1 The definition of aspirational houses and flat is found in the Development Management Policies Sites and Policies Plan 2016

2 https://www.planningportal.co.uk/info/200130/common_projects/9/change_of_use/2 

Learning

3.1 University centreimage89

Weston College was granted University Centre status at the end of 2015 bringing Weston-super-Mare a step closer to becoming a university town. This means that the college is able to expand its higher education provision to run courses on a much greater scale and at a higher level. The new Law and Professional Services Academy will operate from the remodelled Winter Gardens and former Arosfa Hotel, bringing significant numbers of new students into the town centre. The aim is to follow this with further expansion in the future.

The granting of University Centre status is regarded as a major achievement and will enable education at all levels with higher education acting as a catalyst for regeneration. Securing a prestigious base for the university in the heart of the town will make a significant difference to both the town and the surrounding communities, increasing activity, footfall as well as addressing a current local skills gap.

Weston College currently provides education to 30,000 learners with over 860 students enrolled on degree level courses.
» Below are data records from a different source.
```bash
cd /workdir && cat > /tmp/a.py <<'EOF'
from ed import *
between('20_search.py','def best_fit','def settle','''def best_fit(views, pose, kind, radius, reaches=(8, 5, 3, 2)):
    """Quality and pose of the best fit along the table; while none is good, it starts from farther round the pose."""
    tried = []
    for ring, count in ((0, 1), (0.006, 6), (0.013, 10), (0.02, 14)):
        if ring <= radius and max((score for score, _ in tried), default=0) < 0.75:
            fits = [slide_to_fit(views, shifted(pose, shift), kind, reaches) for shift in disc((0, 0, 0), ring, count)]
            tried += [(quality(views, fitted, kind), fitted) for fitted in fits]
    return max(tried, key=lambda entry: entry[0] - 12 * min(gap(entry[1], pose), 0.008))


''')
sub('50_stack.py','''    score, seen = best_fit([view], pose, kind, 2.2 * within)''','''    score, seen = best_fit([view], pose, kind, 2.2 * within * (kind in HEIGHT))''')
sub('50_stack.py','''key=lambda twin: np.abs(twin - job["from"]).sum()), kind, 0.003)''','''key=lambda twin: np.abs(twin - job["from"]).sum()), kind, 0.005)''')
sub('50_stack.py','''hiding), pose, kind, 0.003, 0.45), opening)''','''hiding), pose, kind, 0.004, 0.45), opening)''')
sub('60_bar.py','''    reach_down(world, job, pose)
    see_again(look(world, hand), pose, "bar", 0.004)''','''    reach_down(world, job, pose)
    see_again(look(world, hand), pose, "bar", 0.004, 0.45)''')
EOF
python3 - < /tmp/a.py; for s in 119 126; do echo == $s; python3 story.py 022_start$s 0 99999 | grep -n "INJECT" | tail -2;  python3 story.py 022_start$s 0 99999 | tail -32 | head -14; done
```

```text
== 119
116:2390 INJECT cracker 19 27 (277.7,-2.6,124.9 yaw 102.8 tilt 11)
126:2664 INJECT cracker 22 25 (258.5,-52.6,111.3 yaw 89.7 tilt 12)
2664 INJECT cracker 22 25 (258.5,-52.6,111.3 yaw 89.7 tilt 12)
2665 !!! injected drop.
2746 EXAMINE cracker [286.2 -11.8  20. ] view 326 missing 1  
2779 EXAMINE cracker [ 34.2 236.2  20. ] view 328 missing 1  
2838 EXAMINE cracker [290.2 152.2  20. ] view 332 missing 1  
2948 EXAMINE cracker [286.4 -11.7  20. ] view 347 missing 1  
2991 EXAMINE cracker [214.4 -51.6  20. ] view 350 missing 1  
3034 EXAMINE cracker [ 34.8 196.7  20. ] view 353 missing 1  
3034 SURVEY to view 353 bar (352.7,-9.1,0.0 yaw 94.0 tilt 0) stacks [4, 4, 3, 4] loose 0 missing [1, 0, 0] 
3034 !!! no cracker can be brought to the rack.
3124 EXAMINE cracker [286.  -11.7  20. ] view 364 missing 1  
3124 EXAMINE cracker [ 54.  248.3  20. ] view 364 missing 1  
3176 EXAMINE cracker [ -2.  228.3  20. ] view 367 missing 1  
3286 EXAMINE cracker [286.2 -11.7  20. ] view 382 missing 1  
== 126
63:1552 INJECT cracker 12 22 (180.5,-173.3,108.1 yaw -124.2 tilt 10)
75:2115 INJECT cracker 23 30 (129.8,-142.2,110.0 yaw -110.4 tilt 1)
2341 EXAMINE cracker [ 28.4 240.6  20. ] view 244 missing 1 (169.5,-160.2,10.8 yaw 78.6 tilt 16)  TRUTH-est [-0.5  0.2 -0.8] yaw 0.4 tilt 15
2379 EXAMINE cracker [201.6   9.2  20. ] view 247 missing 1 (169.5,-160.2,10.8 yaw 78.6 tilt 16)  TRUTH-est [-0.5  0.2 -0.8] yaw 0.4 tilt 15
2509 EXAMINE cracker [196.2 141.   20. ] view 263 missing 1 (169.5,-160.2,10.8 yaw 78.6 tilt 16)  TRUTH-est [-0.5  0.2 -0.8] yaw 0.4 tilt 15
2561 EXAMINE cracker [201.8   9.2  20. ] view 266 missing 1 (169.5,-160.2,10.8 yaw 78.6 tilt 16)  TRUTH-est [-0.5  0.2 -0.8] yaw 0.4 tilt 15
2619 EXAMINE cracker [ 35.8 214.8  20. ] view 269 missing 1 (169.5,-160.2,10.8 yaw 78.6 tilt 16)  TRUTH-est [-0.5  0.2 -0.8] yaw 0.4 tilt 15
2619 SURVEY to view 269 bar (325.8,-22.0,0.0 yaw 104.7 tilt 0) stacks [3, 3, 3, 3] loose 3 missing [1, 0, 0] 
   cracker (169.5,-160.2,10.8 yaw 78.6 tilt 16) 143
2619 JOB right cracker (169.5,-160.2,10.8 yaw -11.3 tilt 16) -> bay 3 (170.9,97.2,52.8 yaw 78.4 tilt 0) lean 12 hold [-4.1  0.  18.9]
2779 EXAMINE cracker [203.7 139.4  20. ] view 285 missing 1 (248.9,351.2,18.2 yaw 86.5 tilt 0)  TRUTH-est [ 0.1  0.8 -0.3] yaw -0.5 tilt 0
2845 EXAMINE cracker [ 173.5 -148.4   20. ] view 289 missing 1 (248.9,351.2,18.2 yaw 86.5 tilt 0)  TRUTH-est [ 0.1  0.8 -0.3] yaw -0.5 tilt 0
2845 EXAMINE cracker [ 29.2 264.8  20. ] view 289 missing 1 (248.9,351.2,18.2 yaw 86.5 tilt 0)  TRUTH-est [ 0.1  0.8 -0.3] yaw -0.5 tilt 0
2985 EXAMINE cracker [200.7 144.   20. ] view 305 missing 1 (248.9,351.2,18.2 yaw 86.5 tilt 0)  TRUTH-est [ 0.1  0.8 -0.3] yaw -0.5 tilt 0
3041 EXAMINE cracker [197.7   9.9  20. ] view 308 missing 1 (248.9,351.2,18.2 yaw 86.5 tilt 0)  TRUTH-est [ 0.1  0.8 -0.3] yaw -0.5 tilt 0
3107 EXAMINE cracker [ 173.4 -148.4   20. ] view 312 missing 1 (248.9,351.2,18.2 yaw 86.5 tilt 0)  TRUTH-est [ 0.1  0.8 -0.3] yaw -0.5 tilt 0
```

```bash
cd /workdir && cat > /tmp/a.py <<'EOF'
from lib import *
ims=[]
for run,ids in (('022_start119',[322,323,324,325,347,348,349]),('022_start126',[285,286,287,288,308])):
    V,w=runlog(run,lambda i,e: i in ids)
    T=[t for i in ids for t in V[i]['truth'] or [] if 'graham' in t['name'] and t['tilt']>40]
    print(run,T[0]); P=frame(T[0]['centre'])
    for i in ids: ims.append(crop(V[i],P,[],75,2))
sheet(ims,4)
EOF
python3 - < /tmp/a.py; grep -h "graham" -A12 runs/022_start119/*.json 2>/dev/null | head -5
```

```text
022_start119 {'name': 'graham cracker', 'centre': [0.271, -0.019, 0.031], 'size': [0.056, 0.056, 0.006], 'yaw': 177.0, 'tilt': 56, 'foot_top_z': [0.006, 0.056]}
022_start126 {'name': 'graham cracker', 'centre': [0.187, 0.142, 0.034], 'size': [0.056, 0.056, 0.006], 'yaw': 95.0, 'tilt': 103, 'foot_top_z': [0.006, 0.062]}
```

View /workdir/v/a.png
The Academy is expected to bring an additional 35 teaching and support roles, 250 students and other auxiliary roles such as catering and cleaning. This growing student population will bring vitality and activity to the centre and will have a positive effect on its urban character.

 

3.2 School places

Additional housing in the town centre of the scale being proposed will require expanded primary school provision including a safeguarded school site. It is proposed that the new school site should be located within or close to the Station Gateway area, the exact location would be
decided through the detailed master planning of this area.
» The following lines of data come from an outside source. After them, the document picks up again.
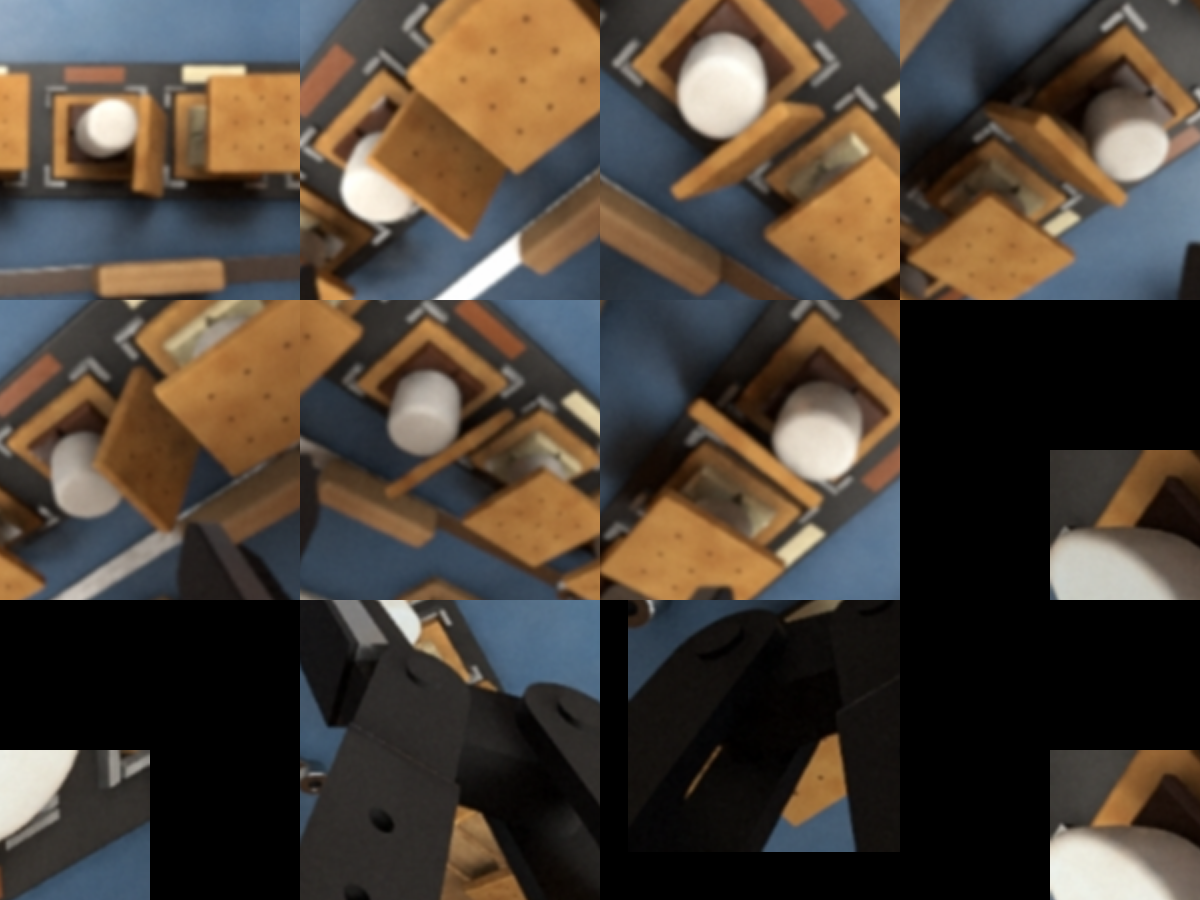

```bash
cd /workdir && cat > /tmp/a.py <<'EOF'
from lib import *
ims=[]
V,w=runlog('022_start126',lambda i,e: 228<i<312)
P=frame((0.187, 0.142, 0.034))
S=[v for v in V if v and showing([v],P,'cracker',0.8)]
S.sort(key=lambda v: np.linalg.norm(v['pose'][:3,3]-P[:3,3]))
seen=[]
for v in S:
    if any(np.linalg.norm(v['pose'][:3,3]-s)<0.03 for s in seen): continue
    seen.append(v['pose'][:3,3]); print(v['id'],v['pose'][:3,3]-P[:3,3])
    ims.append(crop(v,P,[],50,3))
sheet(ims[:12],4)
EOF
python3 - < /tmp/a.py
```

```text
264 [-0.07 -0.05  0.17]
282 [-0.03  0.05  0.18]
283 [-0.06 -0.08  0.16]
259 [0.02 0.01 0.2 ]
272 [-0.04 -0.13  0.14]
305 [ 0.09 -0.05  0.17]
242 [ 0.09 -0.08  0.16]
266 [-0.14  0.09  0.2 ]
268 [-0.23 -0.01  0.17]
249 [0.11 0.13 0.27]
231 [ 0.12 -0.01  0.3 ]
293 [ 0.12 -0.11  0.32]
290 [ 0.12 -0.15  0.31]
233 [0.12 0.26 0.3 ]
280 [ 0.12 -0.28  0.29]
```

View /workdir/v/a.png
Additional early years provision will also be required. Demand for secondary places will be assessed as part of the overall requirement throughout Weston for secondary school provision.

 

3.3 Learning requirements;

  • University – The council will work with Weston College to ensure further phases of university expansion take place in the town centre regeneration area. Community use of the facilities should be made available where practicable to ensure local benefit.
  • Student accommodation – This should be provided in purpose-built quality accommodation in association with the college to ensure quality standards.
  • Primary school provision – The increase in people living in the town centre will inevitably lead to a need for more school places. Modelling indicates that increased provision will be required. Possible expansion of an existing school and site for a new primary school in the vicinity of Station Gateway is required. Work to establish the precise location is ongoing.

Lifestyles

4.1 A great place to live

Weston town centre already has the basic assets which make it a great place to live;

  • It has an outdoor lifestyle focussed on the beach and rural hinterland; and
  • An underrated quality in its architectural, heritage and cultural assets;
  • It is comparatively more affordable than Bristol or Bath;
  • Great accessibility (less than 30 minutes to Bristol by train with over 40 trains per day, 3 miles to the M5, 30 minutes to the airport by car).

 

4.2 Delivering employment

The need to ensure that employment provision is provided alongside housing is a fundamental principle governing planning policy throughout Weston-super-Mare3. Delivering this in the town centre is more complex as the need to increase the number of people living in the town centre, viability issues, and site scale and location makes the suitability of on-site provision less appropriate. Nonetheless employment provision in the centre is and will continue to come forward. The Dolphin Square development, the University and the development of a creative hub all provide employment opportunities unrelated to housing developments. As housing develops and the regeneration initiative gathers momentum employment in service and related jobs will also increase. In order to encourage the regeneration of the town centre to take place there will be no direct requirement for developments within the defined town centre regeneration area to provide or contribute towards employment provision. However, employment opportunities will be carefully monitored to ensure adequate employment is being provided overall, in line with housing numbers.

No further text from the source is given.